An additional reason to think that the world won’t be ending has been the Fed’s enormous monetary response. In addition to opening the lending facilities we last saw in the Financial Crisis, they recently announced that they would be buying corporate bonds, and even some high-yield debt funds. The lender of last resort is now the buyer of last resort. This is unprecedented in the US. But that’s where we are now.

One last note about liquidity programs; they’re hard to end. It took nine years for our Fed to end QE after the last round, and now here we are with more. But if investors have learned anything over the last decade, it’s not to fight the Fed. Buy what they’re buying. If the Fed is buying corporate bonds, don’t short them. If they’re buying equities, the price floor is in. It’s not crazy to think equity purchasing could happen here. Japan’s central bank has been doing it for years. Nothing is off the table.

There is still plenty of fear and unresolved questions. Yields on 10-year Treasuries are still very low (0.60% as of this writing) and the VIX is still elevated. As such, we continue to position portfolios defensively, which we think makes sense for most investors. Within public equities for example, we favor large caps because of better earnings sustainability and better balance sheet strength. In fixed income, we still prefer higher credit qualities and lower durations.

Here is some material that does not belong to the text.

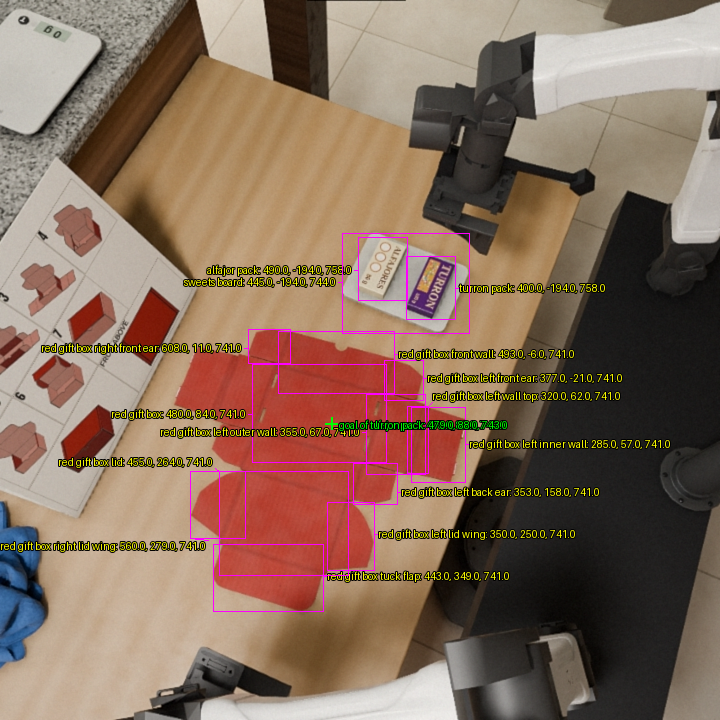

But there are a few asset classes that we have underweighted in the past which are now are starting to look more attractive, particularly those areas that have been hardest hit over the last two months. This includes certain tranches of corporate fixed income and small cap cyclical stocks. For those clients with longer time horizons, we may reposition portfolios to take advantage of the value created in these areas. We will keep you updated on strategy changes as they occur.

– Your team at SIMA Wealth Partners

[1] S&P 500

[2] Russell 2000

[3] In a probability distribution, rare events (more than three standard deviations from average) are said to be tail risk events. Losses occur on the left side of the distribution.